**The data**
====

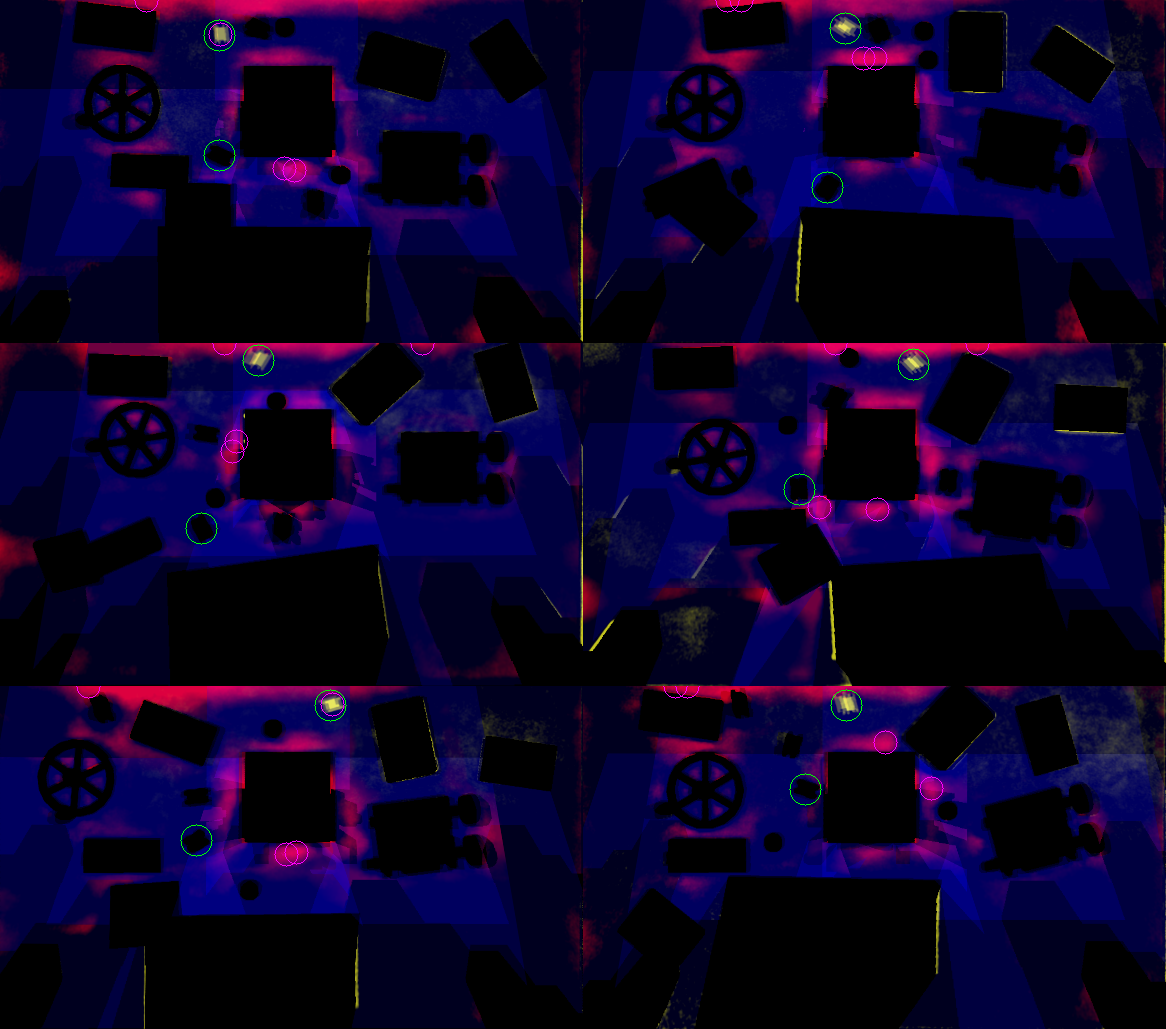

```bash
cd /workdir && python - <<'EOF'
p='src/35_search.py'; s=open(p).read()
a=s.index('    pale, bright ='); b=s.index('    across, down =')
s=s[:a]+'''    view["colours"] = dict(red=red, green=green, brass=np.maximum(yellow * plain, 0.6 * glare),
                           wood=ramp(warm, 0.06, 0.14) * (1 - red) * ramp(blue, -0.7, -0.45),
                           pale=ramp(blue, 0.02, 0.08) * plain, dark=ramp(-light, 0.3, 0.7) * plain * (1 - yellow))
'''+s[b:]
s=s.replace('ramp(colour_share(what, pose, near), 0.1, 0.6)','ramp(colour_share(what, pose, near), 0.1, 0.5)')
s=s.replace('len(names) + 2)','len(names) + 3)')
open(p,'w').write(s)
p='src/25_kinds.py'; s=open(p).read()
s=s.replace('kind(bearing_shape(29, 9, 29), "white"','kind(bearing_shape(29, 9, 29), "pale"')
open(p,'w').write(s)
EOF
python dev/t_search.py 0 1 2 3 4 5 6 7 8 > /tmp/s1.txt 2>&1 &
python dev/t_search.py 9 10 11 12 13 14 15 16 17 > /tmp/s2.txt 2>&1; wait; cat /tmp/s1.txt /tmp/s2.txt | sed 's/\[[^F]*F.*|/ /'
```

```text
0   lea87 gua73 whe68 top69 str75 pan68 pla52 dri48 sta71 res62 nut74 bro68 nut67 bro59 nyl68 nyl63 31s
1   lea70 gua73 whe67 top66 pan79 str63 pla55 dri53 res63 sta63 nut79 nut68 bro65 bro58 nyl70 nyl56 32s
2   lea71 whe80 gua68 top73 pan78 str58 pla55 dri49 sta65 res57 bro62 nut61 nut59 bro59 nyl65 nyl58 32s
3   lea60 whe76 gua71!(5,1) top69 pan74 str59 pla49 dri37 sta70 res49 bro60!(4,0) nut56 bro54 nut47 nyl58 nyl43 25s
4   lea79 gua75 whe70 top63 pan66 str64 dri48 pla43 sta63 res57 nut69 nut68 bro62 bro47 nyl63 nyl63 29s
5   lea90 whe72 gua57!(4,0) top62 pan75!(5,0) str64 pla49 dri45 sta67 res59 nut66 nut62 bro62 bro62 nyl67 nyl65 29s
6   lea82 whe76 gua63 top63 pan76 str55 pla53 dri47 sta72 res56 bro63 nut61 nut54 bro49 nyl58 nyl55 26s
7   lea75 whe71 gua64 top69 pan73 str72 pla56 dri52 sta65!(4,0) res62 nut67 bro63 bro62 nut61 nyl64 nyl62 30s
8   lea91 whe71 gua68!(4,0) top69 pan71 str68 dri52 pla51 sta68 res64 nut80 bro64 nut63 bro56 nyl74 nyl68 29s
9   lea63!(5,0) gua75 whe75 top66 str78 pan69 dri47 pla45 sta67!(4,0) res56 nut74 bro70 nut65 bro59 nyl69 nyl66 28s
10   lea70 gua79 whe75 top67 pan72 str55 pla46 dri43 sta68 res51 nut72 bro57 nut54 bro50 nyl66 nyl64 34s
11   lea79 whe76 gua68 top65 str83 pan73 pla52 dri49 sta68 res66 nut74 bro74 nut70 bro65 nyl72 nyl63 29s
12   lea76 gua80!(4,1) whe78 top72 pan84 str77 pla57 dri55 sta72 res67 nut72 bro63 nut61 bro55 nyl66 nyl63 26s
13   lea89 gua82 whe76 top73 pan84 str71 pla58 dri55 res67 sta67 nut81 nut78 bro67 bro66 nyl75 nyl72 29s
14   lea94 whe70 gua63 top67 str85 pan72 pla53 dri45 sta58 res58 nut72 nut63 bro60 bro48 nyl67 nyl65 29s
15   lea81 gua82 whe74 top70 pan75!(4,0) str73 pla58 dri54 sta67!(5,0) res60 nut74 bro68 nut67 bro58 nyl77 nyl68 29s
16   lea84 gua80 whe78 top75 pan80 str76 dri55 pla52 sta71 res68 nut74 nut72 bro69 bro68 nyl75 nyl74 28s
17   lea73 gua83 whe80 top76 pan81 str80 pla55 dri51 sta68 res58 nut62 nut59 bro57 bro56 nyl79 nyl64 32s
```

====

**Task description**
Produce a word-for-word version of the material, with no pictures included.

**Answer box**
```bash
cd /workdir && python - <<'EOF'
p='src/35_search.py'; s=open(p).read()
a=s.index('    pale, bright ='); b=s.index('    across, down =')
s=s[:a]+'''    view["colours"] = dict(red=red, green=green, brass=np.maximum(yellow * plain, 0.6 * glare),
                           wood=ramp(warm, 0.06, 0.14) * (1 - red) * ramp(blue, -0.7, -0.45),
                           pale=ramp(blue, 0.02, 0.08) * plain, dark=ramp(-light, 0.3, 0.7) * plain * (1 - yellow))
'''+s[b:]
s=s.replace('ramp(colour_share(what, pose, near), 0.1, 0.6)','ramp(colour_share(what, pose, near), 0.1, 0.5)')
s=s.replace('len(names) + 2)','len(names) + 3)')
open(p,'w').write(s)
p='src/25_kinds.py'; s=open(p).read()
s=s.replace('kind(bearing_shape(29, 9, 29), "white"','kind(bearing_shape(29, 9, 29), "pale"')
open(p,'w').write(s)
EOF
python dev/t_search.py 0 1 2 3 4 5 6 7 8 > /tmp/s1.txt 2>&1 &
python dev/t_search.py 9 10 11 12 13 14 15 16 17 > /tmp/s2.txt 2>&1; wait; cat /tmp/s1.txt /tmp/s2.txt | sed 's/\[[^F]*F.*|/ /'
```

```text
0   lea87 gua73 whe68 top69 str75 pan68 pla52 dri48 sta71 res62 nut74 bro68 nut67 bro59 nyl68 nyl63 31s
1   lea70 gua73 whe67 top66 pan79 str63 pla55 dri53 res63 sta63 nut79 nut68 bro65 bro58 nyl70 nyl56 32s
2   lea71 whe80 gua68 top73 pan78 str58 pla55 dri49 sta65 res57 bro62 nut61 nut59 bro59 nyl65 nyl58 32s
3   lea60 whe76 gua71!(5,1) top69 pan74 str59 pla49 dri37 sta70 res49 bro60!(4,0) nut56 bro54 nut47 nyl58 nyl43 25s
4   lea79 gua75 whe70 top63 pan66 str64 dri48 pla43 sta63 res57 nut69 nut68 bro62 bro47 nyl63 nyl63 29s
5   lea90 whe72 gua57!(4,0) top62 pan75!(5,0) str64 pla49 dri45 sta67 res59 nut66 nut62 bro62 bro62 nyl67 nyl65 29s
6   lea82 whe76 gua63 top63 pan76 str55 pla53 dri47 sta72 res56 bro63 nut61 nut54 bro49 nyl58 nyl55 26s
7   lea75 whe71 gua64 top69 pan73 str72 pla56 dri52 sta65!(4,0) res62 nut67 bro63 bro62 nut61 nyl64 nyl62 30s
8   lea91 whe71 gua68!(4,0) top69 pan71 str68 dri52 pla51 sta68 res64 nut80 bro64 nut63 bro56 nyl74 nyl68 29s
9   lea63!(5,0) gua75 whe75 top66 str78 pan69 dri47 pla45 sta67!(4,0) res56 nut74 bro70 nut65 bro59 nyl69 nyl66 28s
10   lea70 gua79 whe75 top67 pan72 str55 pla46 dri43 sta68 res51 nut72 bro57 nut54 bro50 nyl66 nyl64 34s
11   lea79 whe76 gua68 top65 str83 pan73 pla52 dri49 sta68 res66 nut74 bro74 nut70 bro65 nyl72 nyl63 29s
12   lea76 gua80!(4,1) whe78 top72 pan84 str77 pla57 dri55 sta72 res67 nut72 bro63 nut61 bro55 nyl66 nyl63 26s
13   lea89 gua82 whe76 top73 pan84 str71 pla58 dri55 res67 sta67 nut81 nut78 bro67 bro66 nyl75 nyl72 29s
14   lea94 whe70 gua63 top67 str85 pan72 pla53 dri45 sta58 res58 nut72 nut63 bro60 bro48 nyl67 nyl65 29s
15   lea81 gua82 whe74 top70 pan75!(4,0) str73 pla58 dri54 sta67!(5,0) res60 nut74 bro68 nut67 bro58 nyl77 nyl68 29s
16   lea84 gua80 whe78 top75 pan80 str76 dri55 pla52 sta71 res68 nut74 nut72 bro69 bro68 nyl75 nyl74 28s
17   lea73 gua83 whe80 top76 pan81 str80 pla55 dri51 sta68 res58 nut62 nut59 bro57 bro56 nyl79 nyl64 32s
```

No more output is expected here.